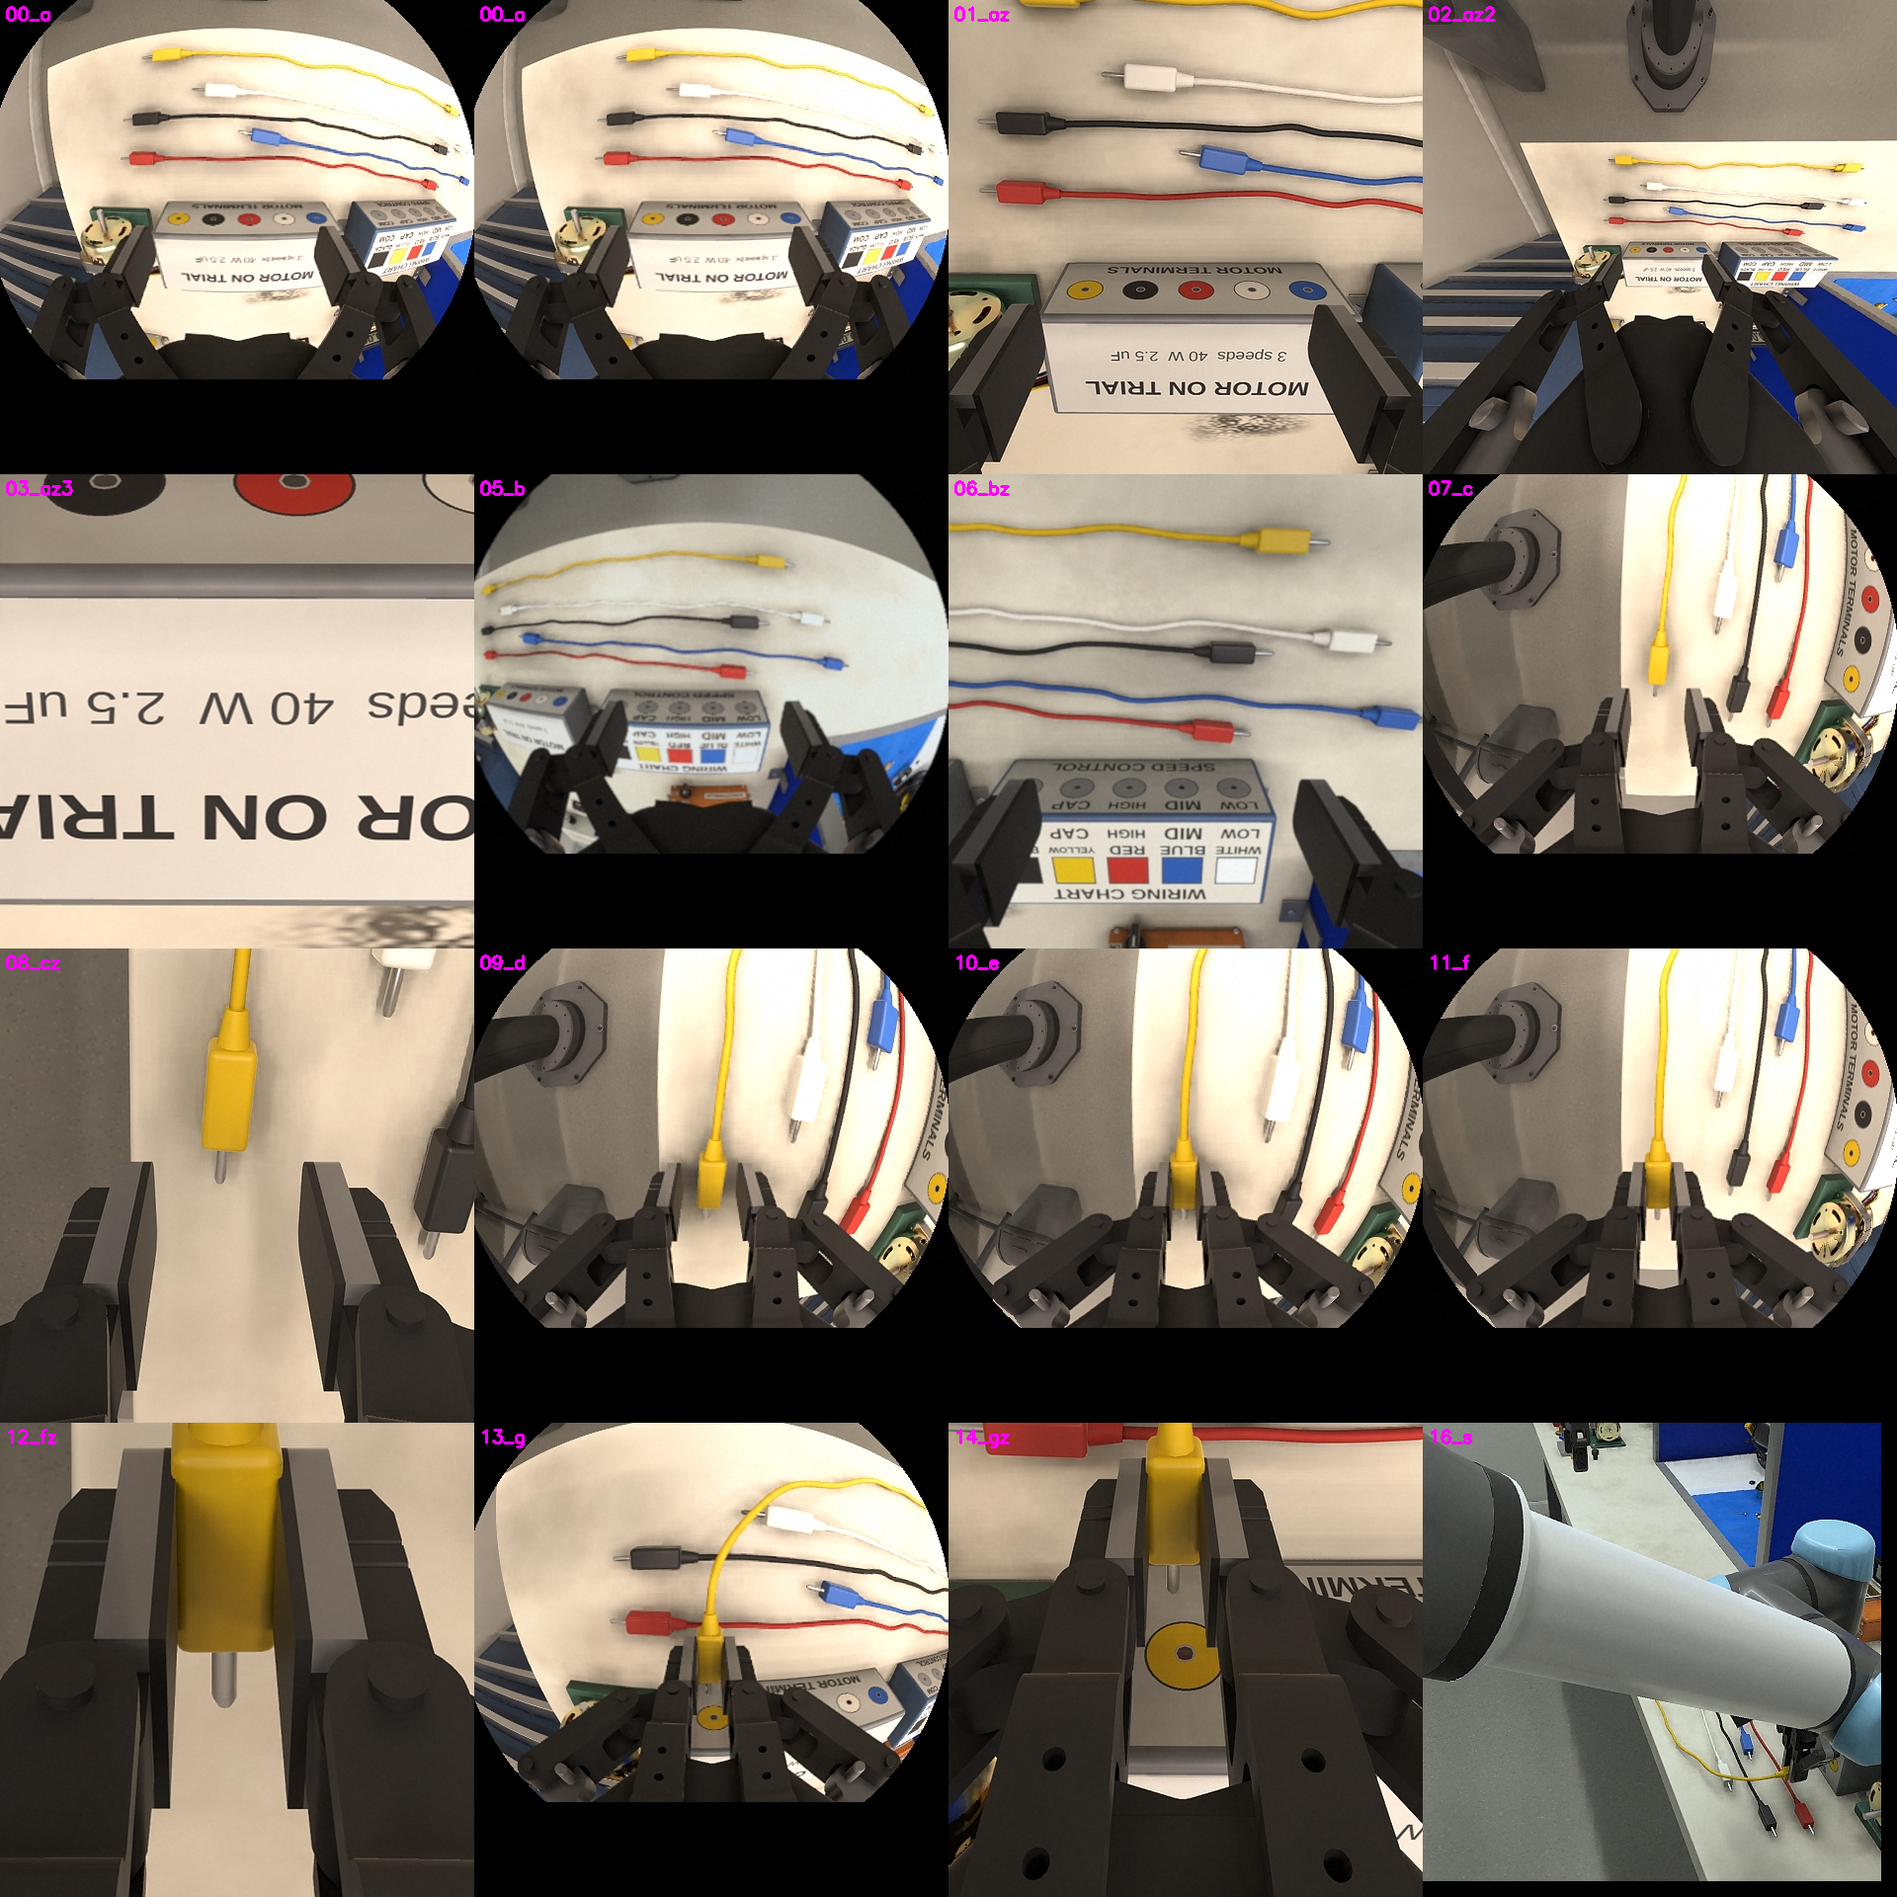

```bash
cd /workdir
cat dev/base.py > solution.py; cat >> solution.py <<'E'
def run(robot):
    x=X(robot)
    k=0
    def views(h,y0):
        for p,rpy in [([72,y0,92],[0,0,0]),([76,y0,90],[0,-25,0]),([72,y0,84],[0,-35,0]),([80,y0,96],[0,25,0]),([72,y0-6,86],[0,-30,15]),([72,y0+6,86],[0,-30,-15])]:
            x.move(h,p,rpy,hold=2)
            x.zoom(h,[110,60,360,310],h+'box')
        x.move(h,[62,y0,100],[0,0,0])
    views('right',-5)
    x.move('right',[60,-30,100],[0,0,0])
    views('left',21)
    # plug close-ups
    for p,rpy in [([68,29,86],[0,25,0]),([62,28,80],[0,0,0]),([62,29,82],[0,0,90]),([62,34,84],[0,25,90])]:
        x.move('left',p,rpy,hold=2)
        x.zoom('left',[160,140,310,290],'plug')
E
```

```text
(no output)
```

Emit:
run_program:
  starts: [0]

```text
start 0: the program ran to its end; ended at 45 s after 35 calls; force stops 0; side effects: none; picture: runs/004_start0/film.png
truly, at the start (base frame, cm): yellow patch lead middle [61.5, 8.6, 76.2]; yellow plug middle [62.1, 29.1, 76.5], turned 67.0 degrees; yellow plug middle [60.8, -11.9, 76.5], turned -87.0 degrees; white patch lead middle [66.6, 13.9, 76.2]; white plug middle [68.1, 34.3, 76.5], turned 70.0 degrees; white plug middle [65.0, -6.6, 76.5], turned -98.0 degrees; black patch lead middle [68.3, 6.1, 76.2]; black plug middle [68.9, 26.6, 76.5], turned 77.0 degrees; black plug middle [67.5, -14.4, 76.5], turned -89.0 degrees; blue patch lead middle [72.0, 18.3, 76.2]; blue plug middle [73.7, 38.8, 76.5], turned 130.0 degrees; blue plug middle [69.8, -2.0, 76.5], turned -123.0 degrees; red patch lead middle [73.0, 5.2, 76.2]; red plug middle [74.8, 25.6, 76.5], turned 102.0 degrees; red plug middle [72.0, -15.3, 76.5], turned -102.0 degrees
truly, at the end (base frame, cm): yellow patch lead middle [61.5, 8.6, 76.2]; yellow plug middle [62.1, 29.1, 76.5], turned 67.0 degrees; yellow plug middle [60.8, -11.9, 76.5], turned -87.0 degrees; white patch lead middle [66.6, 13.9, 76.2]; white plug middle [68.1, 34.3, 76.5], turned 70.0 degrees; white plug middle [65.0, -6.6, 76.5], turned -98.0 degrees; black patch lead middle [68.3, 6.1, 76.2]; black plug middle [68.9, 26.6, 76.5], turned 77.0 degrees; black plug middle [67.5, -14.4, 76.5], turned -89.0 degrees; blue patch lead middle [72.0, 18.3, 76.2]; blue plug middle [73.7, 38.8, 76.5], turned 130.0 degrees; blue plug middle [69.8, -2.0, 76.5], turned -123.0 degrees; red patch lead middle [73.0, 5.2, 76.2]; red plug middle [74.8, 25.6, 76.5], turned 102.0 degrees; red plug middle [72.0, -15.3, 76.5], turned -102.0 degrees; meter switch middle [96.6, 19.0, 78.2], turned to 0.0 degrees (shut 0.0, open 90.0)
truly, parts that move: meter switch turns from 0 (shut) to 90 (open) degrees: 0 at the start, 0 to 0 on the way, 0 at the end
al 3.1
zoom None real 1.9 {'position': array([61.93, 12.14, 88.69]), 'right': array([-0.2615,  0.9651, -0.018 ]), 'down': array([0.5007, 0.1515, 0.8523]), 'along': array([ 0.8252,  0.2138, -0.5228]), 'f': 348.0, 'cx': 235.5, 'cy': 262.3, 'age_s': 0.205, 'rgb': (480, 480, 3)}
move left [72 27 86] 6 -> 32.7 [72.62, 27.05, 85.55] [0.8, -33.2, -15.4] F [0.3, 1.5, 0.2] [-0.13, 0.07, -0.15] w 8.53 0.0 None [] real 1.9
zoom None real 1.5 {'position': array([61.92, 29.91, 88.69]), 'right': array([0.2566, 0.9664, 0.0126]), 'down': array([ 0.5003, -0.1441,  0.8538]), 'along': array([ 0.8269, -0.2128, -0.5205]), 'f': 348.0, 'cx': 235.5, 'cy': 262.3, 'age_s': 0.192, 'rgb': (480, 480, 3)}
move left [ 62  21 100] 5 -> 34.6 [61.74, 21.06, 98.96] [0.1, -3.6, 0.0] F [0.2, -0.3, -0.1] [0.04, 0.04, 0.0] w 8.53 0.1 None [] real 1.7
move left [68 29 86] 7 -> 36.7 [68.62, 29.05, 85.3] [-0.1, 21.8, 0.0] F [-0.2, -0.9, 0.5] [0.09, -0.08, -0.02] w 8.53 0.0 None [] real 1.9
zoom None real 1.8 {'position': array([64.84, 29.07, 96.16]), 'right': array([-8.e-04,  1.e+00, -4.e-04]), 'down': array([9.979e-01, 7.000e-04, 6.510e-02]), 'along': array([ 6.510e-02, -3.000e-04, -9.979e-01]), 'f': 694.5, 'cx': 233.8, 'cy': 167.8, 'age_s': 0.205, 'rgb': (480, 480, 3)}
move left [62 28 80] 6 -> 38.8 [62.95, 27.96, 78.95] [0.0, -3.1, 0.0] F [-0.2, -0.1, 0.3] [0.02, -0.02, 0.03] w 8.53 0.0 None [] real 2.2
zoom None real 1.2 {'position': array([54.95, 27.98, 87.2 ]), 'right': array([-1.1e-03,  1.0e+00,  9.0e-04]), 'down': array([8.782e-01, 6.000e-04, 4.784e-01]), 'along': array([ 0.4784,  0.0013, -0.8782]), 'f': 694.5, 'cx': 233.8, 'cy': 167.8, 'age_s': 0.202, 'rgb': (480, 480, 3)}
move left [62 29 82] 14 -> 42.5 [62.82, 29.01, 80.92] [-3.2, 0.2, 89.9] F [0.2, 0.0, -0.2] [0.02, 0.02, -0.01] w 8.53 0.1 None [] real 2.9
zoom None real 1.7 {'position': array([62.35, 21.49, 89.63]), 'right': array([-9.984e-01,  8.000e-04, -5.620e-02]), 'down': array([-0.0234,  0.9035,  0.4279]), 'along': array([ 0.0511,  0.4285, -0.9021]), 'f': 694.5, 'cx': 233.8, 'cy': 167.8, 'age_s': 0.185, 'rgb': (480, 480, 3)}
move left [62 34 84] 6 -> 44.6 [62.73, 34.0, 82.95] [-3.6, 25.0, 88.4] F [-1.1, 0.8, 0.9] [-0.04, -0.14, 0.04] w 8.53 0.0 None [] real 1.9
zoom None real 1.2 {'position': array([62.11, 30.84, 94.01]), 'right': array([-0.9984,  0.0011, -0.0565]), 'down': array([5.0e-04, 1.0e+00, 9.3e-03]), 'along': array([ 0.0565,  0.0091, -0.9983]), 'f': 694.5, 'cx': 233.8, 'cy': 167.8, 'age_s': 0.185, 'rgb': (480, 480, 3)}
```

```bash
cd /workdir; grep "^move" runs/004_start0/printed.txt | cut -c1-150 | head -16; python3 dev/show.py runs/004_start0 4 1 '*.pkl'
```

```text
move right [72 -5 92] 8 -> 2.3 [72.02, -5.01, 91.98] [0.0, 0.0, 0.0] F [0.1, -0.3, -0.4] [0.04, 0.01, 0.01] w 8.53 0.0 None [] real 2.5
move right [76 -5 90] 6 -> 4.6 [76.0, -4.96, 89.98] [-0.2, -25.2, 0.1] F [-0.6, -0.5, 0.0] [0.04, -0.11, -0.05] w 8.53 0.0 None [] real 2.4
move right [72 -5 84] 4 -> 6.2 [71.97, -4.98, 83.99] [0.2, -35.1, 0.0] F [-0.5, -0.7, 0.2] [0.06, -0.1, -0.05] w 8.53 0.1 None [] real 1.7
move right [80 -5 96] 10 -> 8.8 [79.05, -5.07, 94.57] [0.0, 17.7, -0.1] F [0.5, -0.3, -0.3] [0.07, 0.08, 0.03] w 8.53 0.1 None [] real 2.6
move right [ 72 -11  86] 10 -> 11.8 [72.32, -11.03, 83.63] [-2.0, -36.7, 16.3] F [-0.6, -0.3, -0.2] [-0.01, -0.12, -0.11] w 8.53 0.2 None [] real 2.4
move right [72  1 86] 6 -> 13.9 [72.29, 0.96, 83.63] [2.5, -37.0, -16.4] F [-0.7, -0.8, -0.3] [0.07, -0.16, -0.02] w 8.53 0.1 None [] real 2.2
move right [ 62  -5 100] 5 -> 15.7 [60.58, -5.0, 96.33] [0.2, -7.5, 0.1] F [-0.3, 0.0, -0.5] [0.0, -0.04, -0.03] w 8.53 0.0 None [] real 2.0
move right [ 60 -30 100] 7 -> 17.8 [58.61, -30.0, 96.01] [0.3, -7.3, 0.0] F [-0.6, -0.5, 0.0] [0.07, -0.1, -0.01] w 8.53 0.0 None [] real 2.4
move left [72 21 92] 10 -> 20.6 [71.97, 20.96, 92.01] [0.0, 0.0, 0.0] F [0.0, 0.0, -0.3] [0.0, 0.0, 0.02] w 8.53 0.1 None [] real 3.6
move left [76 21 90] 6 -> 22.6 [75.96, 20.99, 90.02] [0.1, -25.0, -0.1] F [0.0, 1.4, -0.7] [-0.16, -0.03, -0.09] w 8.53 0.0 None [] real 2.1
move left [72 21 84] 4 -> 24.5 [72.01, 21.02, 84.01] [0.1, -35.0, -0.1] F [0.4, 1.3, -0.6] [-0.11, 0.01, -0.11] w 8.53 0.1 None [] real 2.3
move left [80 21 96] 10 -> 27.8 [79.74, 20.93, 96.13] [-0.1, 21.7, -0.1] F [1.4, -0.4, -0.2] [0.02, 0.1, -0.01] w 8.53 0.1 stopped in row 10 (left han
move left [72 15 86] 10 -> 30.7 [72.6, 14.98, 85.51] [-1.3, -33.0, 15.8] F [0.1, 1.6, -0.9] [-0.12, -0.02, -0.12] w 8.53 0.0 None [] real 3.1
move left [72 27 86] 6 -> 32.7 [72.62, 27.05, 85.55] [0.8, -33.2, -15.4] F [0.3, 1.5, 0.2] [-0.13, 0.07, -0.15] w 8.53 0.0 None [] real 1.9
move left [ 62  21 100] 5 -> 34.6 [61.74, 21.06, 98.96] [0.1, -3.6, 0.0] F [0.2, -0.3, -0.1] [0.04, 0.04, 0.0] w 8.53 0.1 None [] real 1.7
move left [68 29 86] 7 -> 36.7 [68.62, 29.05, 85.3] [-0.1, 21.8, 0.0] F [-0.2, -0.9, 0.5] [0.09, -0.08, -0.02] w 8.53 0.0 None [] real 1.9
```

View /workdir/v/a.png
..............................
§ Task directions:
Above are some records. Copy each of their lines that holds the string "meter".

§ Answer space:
truly, at the end (base frame, cm): yellow patch lead middle [61.5, 8.6, 76.2]; yellow plug middle [62.1, 29.1, 76.5], turned 67.0 degrees; yellow plug middle [60.8, -11.9, 76.5], turned -87.0 degrees; white patch lead middle [66.6, 13.9, 76.2]; white plug middle [68.1, 34.3, 76.5], turned 70.0 degrees; white plug middle [65.0, -6.6, 76.5], turned -98.0 degrees; black patch lead middle [68.3, 6.1, 76.2]; black plug middle [68.9, 26.6, 76.5], turned 77.0 degrees; black plug middle [67.5, -14.4, 76.5], turned -89.0 degrees; blue patch lead middle [72.0, 18.3, 76.2]; blue plug middle [73.7, 38.8, 76.5], turned 130.0 degrees; blue plug middle [69.8, -2.0, 76.5], turned -123.0 degrees; red patch lead middle [73.0, 5.2, 76.2]; red plug middle [74.8, 25.6, 76.5], turned 102.0 degrees; red plug middle [72.0, -15.3, 76.5], turned -102.0 degrees; meter switch middle [96.6, 19.0, 78.2], turned to 0.0 degrees (shut 0.0, open 90.0)
truly, parts that move: meter switch turns from 0 (shut) to 90 (open) degrees: 0 at the start, 0 to 0 on the way, 0 at the end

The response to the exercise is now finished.